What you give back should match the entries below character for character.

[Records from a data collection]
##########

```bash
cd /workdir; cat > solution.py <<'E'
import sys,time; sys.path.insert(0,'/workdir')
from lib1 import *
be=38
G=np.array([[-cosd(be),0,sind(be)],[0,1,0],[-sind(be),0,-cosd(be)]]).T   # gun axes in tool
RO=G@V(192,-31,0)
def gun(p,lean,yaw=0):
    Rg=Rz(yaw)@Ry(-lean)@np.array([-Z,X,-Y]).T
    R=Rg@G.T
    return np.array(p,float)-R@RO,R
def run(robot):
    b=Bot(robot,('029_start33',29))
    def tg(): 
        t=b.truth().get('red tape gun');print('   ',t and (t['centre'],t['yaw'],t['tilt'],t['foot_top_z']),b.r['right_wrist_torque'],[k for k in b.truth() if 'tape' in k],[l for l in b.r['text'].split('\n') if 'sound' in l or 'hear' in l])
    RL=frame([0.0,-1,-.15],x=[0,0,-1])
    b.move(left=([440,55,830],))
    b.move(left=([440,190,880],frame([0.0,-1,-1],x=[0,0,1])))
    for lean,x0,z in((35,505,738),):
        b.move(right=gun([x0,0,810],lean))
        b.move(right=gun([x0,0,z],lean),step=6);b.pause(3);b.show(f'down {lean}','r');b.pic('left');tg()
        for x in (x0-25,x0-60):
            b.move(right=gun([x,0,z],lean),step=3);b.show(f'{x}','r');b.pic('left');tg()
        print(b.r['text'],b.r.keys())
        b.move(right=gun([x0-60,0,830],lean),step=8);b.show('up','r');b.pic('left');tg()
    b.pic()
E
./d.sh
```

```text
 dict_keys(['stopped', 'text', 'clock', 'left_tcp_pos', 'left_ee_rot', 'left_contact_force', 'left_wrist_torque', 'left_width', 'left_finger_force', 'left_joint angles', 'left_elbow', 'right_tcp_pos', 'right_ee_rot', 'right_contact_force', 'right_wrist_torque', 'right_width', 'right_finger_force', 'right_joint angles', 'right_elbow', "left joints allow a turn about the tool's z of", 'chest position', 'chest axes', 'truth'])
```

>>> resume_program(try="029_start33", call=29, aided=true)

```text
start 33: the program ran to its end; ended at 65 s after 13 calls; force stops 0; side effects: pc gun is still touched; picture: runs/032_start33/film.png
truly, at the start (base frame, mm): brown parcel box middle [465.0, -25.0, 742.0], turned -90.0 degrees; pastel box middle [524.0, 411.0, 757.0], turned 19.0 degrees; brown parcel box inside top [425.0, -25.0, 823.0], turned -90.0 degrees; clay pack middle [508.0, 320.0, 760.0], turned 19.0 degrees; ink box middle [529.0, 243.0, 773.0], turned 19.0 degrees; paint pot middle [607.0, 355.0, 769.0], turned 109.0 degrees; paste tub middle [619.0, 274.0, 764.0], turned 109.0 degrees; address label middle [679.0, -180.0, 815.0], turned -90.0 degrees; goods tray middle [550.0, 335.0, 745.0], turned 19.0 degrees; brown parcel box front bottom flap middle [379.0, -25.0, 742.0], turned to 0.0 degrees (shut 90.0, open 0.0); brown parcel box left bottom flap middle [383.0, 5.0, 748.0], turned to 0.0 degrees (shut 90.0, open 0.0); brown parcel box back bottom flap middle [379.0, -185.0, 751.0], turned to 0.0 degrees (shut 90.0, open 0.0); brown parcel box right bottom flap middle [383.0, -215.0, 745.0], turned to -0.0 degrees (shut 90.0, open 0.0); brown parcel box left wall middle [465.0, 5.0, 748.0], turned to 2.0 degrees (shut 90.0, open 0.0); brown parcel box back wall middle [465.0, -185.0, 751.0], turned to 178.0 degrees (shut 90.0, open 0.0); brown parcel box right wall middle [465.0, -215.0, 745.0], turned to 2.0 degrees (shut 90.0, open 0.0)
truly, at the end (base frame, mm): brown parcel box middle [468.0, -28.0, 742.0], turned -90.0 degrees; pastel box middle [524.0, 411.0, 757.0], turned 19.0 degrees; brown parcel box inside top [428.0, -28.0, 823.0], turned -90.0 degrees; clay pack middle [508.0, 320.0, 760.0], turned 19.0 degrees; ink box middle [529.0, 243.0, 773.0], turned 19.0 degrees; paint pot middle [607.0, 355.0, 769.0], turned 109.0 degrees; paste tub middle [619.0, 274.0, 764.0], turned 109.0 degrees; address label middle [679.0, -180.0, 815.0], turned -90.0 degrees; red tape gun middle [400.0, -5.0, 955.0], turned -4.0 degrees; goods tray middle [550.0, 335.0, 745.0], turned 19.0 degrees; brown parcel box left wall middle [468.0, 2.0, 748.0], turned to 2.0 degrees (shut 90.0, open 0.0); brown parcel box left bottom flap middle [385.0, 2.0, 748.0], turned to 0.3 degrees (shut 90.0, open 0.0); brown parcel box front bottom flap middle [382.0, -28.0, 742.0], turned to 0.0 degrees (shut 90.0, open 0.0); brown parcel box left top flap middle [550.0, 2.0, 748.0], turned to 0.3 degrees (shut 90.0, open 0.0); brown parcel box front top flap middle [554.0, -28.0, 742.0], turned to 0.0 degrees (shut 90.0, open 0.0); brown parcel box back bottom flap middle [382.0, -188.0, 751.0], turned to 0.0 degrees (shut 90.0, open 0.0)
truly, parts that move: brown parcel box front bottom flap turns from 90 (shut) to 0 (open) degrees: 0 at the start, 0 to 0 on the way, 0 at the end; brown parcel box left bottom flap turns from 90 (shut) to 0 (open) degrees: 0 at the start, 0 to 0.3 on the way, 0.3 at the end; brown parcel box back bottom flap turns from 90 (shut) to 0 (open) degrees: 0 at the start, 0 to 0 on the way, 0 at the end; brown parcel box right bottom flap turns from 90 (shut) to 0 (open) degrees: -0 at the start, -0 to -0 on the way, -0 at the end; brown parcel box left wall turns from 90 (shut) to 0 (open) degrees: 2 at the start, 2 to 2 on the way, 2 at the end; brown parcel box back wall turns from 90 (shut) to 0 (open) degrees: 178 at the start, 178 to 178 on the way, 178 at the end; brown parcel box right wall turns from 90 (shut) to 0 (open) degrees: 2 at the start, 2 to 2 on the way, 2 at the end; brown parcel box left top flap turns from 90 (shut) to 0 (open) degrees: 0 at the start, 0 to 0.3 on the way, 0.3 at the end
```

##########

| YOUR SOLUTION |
```bash
cd /workdir; cat > solution.py <<'E'
import sys,time; sys.path.insert(0,'/workdir')
from lib1 import *
be=38
G=np.array([[-cosd(be),0,sind(be)],[0,1,0],[-sind(be),0,-cosd(be)]]).T   # gun axes in tool
RO=G@V(192,-31,0)
def gun(p,lean,yaw=0):
    Rg=Rz(yaw)@Ry(-lean)@np.array([-Z,X,-Y]).T
    R=Rg@G.T
    return np.array(p,float)-R@RO,R
def run(robot):
    b=Bot(robot,('029_start33',29))
    def tg(): 
        t=b.truth().get('red tape gun');print('   ',t and (t['centre'],t['yaw'],t['tilt'],t['foot_top_z']),b.r['right_wrist_torque'],[k for k in b.truth() if 'tape' in k],[l for l in b.r['text'].split('\n') if 'sound' in l or 'hear' in l])
    RL=frame([0.0,-1,-.15],x=[0,0,-1])
    b.move(left=([440,55,830],))
    b.move(left=([440,190,880],frame([0.0,-1,-1],x=[0,0,1])))
    for lean,x0,z in((35,505,738),):
        b.move(right=gun([x0,0,810],lean))
        b.move(right=gun([x0,0,z],lean),step=6);b.pause(3);b.show(f'down {lean}','r');b.pic('left');tg()
        for x in (x0-25,x0-60):
            b.move(right=gun([x,0,z],lean),step=3);b.show(f'{x}','r');b.pic('left');tg()
        print(b.r['text'],b.r.keys())
        b.move(right=gun([x0-60,0,830],lean),step=8);b.show('up','r');b.pic('left');tg()
    b.pic()
E
./d.sh
```

```text
 dict_keys(['stopped', 'text', 'clock', 'left_tcp_pos', 'left_ee_rot', 'left_contact_force', 'left_wrist_torque', 'left_width', 'left_finger_force', 'left_joint angles', 'left_elbow', 'right_tcp_pos', 'right_ee_rot', 'right_contact_force', 'right_wrist_torque', 'right_width', 'right_finger_force', 'right_joint angles', 'right_elbow', "left joints allow a turn about the tool's z of", 'chest position', 'chest axes', 'truth'])
```

>>> resume_program(try="029_start33", call=29, aided=true)

```text
start 33: the program ran to its end; ended at 65 s after 13 calls; force stops 0; side effects: pc gun is still touched; picture: runs/032_start33/film.png
truly, at the start (base frame, mm): brown parcel box middle [465.0, -25.0, 742.0], turned -90.0 degrees; pastel box middle [524.0, 411.0, 757.0], turned 19.0 degrees; brown parcel box inside top [425.0, -25.0, 823.0], turned -90.0 degrees; clay pack middle [508.0, 320.0, 760.0], turned 19.0 degrees; ink box middle [529.0, 243.0, 773.0], turned 19.0 degrees; paint pot middle [607.0, 355.0, 769.0], turned 109.0 degrees; paste tub middle [619.0, 274.0, 764.0], turned 109.0 degrees; address label middle [679.0, -180.0, 815.0], turned -90.0 degrees; goods tray middle [550.0, 335.0, 745.0], turned 19.0 degrees; brown parcel box front bottom flap middle [379.0, -25.0, 742.0], turned to 0.0 degrees (shut 90.0, open 0.0); brown parcel box left bottom flap middle [383.0, 5.0, 748.0], turned to 0.0 degrees (shut 90.0, open 0.0); brown parcel box back bottom flap middle [379.0, -185.0, 751.0], turned to 0.0 degrees (shut 90.0, open 0.0); brown parcel box right bottom flap middle [383.0, -215.0, 745.0], turned to -0.0 degrees (shut 90.0, open 0.0); brown parcel box left wall middle [465.0, 5.0, 748.0], turned to 2.0 degrees (shut 90.0, open 0.0); brown parcel box back wall middle [465.0, -185.0, 751.0], turned to 178.0 degrees (shut 90.0, open 0.0); brown parcel box right wall middle [465.0, -215.0, 745.0], turned to 2.0 degrees (shut 90.0, open 0.0)
truly, at the end (base frame, mm): brown parcel box middle [468.0, -28.0, 742.0], turned -90.0 degrees; pastel box middle [524.0, 411.0, 757.0], turned 19.0 degrees; brown parcel box inside top [428.0, -28.0, 823.0], turned -90.0 degrees; clay pack middle [508.0, 320.0, 760.0], turned 19.0 degrees; ink box middle [529.0, 243.0, 773.0], turned 19.0 degrees; paint pot middle [607.0, 355.0, 769.0], turned 109.0 degrees; paste tub middle [619.0, 274.0, 764.0], turned 109.0 degrees; address label middle [679.0, -180.0, 815.0], turned -90.0 degrees; red tape gun middle [400.0, -5.0, 955.0], turned -4.0 degrees; goods tray middle [550.0, 335.0, 745.0], turned 19.0 degrees; brown parcel box left wall middle [468.0, 2.0, 748.0], turned to 2.0 degrees (shut 90.0, open 0.0); brown parcel box left bottom flap middle [385.0, 2.0, 748.0], turned to 0.3 degrees (shut 90.0, open 0.0); brown parcel box front bottom flap middle [382.0, -28.0, 742.0], turned to 0.0 degrees (shut 90.0, open 0.0); brown parcel box left top flap middle [550.0, 2.0, 748.0], turned to 0.3 degrees (shut 90.0, open 0.0); brown parcel box front top flap middle [554.0, -28.0, 742.0], turned to 0.0 degrees (shut 90.0, open 0.0); brown parcel box back bottom flap middle [382.0, -188.0, 751.0], turned to 0.0 degrees (shut 90.0, open 0.0)
truly, parts that move: brown parcel box front bottom flap turns from 90 (shut) to 0 (open) degrees: 0 at the start, 0 to 0 on the way, 0 at the end; brown parcel box left bottom flap turns from 90 (shut) to 0 (open) degrees: 0 at the start, 0 to 0.3 on the way, 0.3 at the end; brown parcel box back bottom flap turns from 90 (shut) to 0 (open) degrees: 0 at the start, 0 to 0 on the way, 0 at the end; brown parcel box right bottom flap turns from 90 (shut) to 0 (open) degrees: -0 at the start, -0 to -0 on the way, -0 at the end; brown parcel box left wall turns from 90 (shut) to 0 (open) degrees: 2 at the start, 2 to 2 on the way, 2 at the end; brown parcel box back wall turns from 90 (shut) to 0 (open) degrees: 178 at the start, 178 to 178 on the way, 178 at the end; brown parcel box right wall turns from 90 (shut) to 0 (open) degrees: 2 at the start, 2 to 2 on the way, 2 at the end; brown parcel box left top flap turns from 90 (shut) to 0 (open) degrees: 0 at the start, 0 to 0.3 on the way, 0.3 at the end
```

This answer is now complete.